Looking at this photo, you’d automatically respond – artist. He’s French ( met him in Nice) and looks his part. Of course it’s a stereotype and often what we picture in our minds is how we think we must be, if we’re to be taken seriously.Wear the smock, dress in wild colors or layers of layers, drink, smoke and party until a new day begins.I’m not sure that makes one an artist. Is it a matter of dress or demeanor? A suitcase full of fears or the ability to live with abandon? Is an artist the one who markets himself well? ( I must admit I did buy a watercolor from this man, but it really was fine!) Or is the artist the one who can look at the world in a unique way? Someone who can create something out of little? One who can hear music where there is a breeze and see art when there is shadow? Is there one right answer? Most likely , it’s a crazy quilt combination of attitudes and characteristics unique and shared that creates an artist. Just take a look in your mirror and you’ll see for yourself!

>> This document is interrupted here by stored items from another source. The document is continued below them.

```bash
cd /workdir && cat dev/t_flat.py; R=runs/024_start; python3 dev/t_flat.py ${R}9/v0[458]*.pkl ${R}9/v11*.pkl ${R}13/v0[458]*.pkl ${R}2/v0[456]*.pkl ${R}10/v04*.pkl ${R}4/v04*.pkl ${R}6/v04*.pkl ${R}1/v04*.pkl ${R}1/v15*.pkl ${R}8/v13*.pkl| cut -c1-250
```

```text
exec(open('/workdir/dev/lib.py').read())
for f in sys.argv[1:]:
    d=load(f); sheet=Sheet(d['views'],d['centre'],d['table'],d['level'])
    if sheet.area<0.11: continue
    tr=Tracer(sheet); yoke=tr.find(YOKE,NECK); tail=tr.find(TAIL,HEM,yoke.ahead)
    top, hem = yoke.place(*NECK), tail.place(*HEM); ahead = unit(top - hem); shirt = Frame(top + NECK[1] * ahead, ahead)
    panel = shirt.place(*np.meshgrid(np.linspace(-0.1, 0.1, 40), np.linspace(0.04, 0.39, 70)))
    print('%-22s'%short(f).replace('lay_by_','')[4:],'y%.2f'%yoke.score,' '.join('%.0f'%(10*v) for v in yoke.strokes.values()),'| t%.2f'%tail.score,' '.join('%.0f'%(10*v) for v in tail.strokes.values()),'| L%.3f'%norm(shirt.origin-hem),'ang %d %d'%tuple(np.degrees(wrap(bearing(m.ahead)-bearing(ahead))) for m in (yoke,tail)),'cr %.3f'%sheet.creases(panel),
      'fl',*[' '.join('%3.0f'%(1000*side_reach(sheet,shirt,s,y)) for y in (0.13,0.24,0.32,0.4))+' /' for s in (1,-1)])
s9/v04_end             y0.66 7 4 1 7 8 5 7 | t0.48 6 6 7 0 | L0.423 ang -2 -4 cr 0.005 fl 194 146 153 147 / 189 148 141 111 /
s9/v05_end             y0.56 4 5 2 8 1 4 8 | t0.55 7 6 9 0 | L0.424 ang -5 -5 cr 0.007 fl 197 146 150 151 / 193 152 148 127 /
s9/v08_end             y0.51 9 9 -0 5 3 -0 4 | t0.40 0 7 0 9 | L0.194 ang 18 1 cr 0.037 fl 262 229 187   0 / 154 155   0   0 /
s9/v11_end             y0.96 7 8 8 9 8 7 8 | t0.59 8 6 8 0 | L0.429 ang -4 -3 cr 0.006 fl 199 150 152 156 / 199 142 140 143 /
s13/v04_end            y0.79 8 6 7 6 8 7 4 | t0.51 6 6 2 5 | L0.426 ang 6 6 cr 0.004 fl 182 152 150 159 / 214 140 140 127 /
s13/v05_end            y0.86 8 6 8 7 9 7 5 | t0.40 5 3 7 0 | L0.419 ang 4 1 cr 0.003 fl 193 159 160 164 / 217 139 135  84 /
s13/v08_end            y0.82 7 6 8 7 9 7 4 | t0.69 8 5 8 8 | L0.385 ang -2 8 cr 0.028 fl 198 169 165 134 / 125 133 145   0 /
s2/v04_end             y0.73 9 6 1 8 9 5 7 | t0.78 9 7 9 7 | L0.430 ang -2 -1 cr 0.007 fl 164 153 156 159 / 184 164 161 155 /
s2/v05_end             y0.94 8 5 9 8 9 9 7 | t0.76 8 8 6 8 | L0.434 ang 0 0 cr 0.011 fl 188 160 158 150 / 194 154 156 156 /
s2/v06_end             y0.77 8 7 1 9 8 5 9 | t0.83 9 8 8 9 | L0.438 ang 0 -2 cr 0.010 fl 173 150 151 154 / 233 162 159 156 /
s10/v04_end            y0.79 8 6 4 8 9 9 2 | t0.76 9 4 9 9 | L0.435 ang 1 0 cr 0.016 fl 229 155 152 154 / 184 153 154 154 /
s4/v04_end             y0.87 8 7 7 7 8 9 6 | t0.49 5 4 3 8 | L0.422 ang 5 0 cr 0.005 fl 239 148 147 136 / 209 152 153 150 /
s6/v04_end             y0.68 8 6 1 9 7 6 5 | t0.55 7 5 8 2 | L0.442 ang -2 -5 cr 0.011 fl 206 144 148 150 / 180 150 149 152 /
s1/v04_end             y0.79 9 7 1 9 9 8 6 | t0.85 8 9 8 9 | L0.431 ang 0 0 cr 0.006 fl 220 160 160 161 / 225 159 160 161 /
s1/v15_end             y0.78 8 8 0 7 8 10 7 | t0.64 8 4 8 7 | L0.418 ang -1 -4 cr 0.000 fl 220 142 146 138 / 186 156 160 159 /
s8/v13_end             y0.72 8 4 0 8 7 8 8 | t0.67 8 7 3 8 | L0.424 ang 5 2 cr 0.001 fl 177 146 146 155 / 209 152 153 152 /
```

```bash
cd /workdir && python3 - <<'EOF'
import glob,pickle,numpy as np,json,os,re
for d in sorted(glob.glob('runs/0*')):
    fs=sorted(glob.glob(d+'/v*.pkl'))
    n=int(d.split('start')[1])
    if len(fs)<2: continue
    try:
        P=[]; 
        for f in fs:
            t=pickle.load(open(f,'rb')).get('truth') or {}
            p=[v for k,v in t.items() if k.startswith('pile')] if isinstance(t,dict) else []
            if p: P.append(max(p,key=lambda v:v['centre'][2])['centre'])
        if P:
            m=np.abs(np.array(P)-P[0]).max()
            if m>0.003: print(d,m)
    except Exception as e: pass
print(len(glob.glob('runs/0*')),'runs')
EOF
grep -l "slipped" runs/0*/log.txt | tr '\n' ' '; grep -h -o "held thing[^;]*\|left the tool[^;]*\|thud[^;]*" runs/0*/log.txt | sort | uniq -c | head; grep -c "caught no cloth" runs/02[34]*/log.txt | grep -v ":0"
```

Every morning this week I’ve gotten up and readied for school, pretty much oblivious to Elvis Week here in Memphis.
On Sunday , we played tourist and headed downtown to the Arcade for breakfast. We were seated in Elvis’s old booth, it seems he liked to sneak in the back door, so we sat in his booth and enjoyed country gravy and biscuits and sweet potato pancakes.
We wandered the city and reached the Peabody Hotel.
There we found a baby jumpsuit at Lansky’s ( Elvis’s favorite clothier).
Even the ducks were decked out for the week. As we walked down Beale, I shot a photo of both Kings to round out my impromptu collection.
Going to Graceland would have been too predictable so I chose to see what appeared in town.Shooting with my iPhone and processing with apps, I had a great day playing tourist. I hope you enjoyed this mini-visit to Memphis.